The majority of the information that goes into the analysis comes from the company itself. Companies employ investor relations managers specifically to handle the analyst community and release information. As Mark Twain said, “there are lies, damn lies, and statistics.” When it comes to massaging the data or spinning the announcement, CFOs and investor relations managers are professionals. Only buy-side analysts tend to venture past the company statistics. Buy-side analysts work for mutual funds and money managers. They read the reports written by the sell-side analysts who work for the big brokers (CIBC, Merrill Lynch, Robertson Stephens, CS First Boston, Paine Weber, DLJ to name a few). These brokers are also involved in underwriting and investment banking for the companies. Even though there are restrictions in place to prevent a conflict of interest, brokers have an ongoing relationship with the company under analysis. When reading these reports, it is important to take into consideration any biases a sell-side analyst may have. The buy-side analyst, on the other hand, is analyzing the company purely from an investment standpoint for a portfolio manager. If there is a relationship with the company, it is usually on different terms. In some cases this may be as a large shareholder.

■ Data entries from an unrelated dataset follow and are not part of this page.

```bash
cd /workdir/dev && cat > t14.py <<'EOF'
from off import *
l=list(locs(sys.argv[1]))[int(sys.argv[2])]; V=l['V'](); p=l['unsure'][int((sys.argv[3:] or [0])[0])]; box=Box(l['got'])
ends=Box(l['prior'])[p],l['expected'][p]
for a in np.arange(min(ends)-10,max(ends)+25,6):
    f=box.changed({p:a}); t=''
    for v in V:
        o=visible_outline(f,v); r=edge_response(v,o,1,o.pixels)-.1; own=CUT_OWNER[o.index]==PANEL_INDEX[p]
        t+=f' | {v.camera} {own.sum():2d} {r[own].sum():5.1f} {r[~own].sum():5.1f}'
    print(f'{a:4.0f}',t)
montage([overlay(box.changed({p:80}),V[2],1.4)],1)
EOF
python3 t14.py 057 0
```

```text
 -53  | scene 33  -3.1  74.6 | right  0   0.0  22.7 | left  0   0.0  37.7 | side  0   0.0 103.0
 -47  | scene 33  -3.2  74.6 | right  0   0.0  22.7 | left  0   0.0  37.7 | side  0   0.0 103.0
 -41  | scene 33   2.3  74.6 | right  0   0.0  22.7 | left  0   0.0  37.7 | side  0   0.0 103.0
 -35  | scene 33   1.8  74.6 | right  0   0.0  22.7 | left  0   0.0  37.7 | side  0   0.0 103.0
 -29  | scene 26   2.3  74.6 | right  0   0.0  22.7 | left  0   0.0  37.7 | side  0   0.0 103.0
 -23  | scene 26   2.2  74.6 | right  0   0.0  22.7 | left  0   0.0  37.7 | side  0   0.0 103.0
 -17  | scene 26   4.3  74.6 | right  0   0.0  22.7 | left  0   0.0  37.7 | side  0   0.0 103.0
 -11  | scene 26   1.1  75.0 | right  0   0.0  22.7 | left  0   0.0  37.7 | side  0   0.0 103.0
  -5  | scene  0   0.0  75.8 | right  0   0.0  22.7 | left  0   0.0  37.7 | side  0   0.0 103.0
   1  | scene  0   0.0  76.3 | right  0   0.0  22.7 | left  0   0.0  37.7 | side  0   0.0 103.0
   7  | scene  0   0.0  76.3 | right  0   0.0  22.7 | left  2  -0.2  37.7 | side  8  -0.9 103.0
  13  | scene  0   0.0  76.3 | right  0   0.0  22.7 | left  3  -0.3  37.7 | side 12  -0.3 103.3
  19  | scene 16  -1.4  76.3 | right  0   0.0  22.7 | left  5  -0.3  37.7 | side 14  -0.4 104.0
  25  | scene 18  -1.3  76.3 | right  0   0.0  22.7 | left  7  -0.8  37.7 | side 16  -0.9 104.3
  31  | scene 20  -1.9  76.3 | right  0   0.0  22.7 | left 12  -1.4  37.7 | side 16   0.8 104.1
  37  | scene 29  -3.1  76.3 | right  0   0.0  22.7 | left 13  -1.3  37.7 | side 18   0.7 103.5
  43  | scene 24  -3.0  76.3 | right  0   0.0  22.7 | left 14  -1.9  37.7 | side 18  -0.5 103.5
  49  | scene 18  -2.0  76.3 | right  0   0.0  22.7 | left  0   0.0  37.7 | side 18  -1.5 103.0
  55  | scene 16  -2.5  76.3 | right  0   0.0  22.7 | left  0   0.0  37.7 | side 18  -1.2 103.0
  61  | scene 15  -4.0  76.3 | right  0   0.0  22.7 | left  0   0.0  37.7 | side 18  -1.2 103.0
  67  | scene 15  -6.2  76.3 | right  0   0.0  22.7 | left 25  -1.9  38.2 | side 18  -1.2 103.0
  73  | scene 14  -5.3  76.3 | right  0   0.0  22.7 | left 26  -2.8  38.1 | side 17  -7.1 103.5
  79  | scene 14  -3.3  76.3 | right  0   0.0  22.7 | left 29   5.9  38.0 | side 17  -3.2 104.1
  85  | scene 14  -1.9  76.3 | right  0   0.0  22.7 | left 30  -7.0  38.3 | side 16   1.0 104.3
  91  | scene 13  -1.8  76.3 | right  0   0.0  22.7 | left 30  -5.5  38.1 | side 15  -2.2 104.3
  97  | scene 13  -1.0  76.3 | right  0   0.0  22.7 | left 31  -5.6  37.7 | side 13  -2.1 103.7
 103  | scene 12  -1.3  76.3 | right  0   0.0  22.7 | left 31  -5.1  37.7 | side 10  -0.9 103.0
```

When market valuations extend beyond historical norms, there is pressure to adjust growth and multiplier assumptions to compensate. If Wall Street values a stock at 50 times earnings and the current assumption is 30 times, the analyst would be pressured to revise this assumption higher. There is an old Wall Street adage: the value of any asset (stock) is only what someone is willing to pay for it (current price). Just as stock prices fluctuate, so too do growth and multiplier assumptions. Are we to believe Wall Street and the stock price or the analyst and market assumptions?
It used to be that free cash flow or earnings were used with a multiplier to arrive at a fair value. In 1999, the S&P 500 typically sold for 28 times free cash flow. However, because so many companies were and are losing money, it has become popular to value a business as a multiple of its revenues. This would seem to be OK, except that the multiple was higher than the PE of many stocks! Some companies were considered bargains at 30 times revenues.
In a nutshell, fundamental analysis aims to determine intrinsic value by looking at the strength of the business, a financial analysis and the operating environment including macroeconomic events. Technical analysis analyzes past market performance by looking at the chart activity of price movements, volume, moving averages and the statistics of various outcomes. Fundamental analysis assumes the efficient market theory holds in the long run and attempts to take advantage of inefficiencies in the short run.
Technical analysis assumes fundamentals are already priced in and tries to find patterns that lead to outcomes with high probabilities of occurring. Technical analysis also captures the psychological aspects of the market in the review of past patterns, whereas fundamental analysis fails to factor in investor psychology but believes fundamentals will rule in the long term, so short-term psychological blips will correct themselves.
Fundamental analysis takes a long-term approach to analyzing the market, considering data over a number of years. So fundamental analysis is more commonly used by long-term investors as it helps them select assets that will increase in value over time.
Technical analysis takes a comparatively short-term approach to analyzing the market, and is used on a timeframe of weeks, days or even minutes. So it is more commonly used by day traders as it aims to select assets that can be sold to someone else for a higher price in the short term.
However, there is a perception that a mix of fundamentals and technical analysis could prove more beneficial to investors. Therefore, the best approach to investing likely involves some combination of fundamental and technical analysis.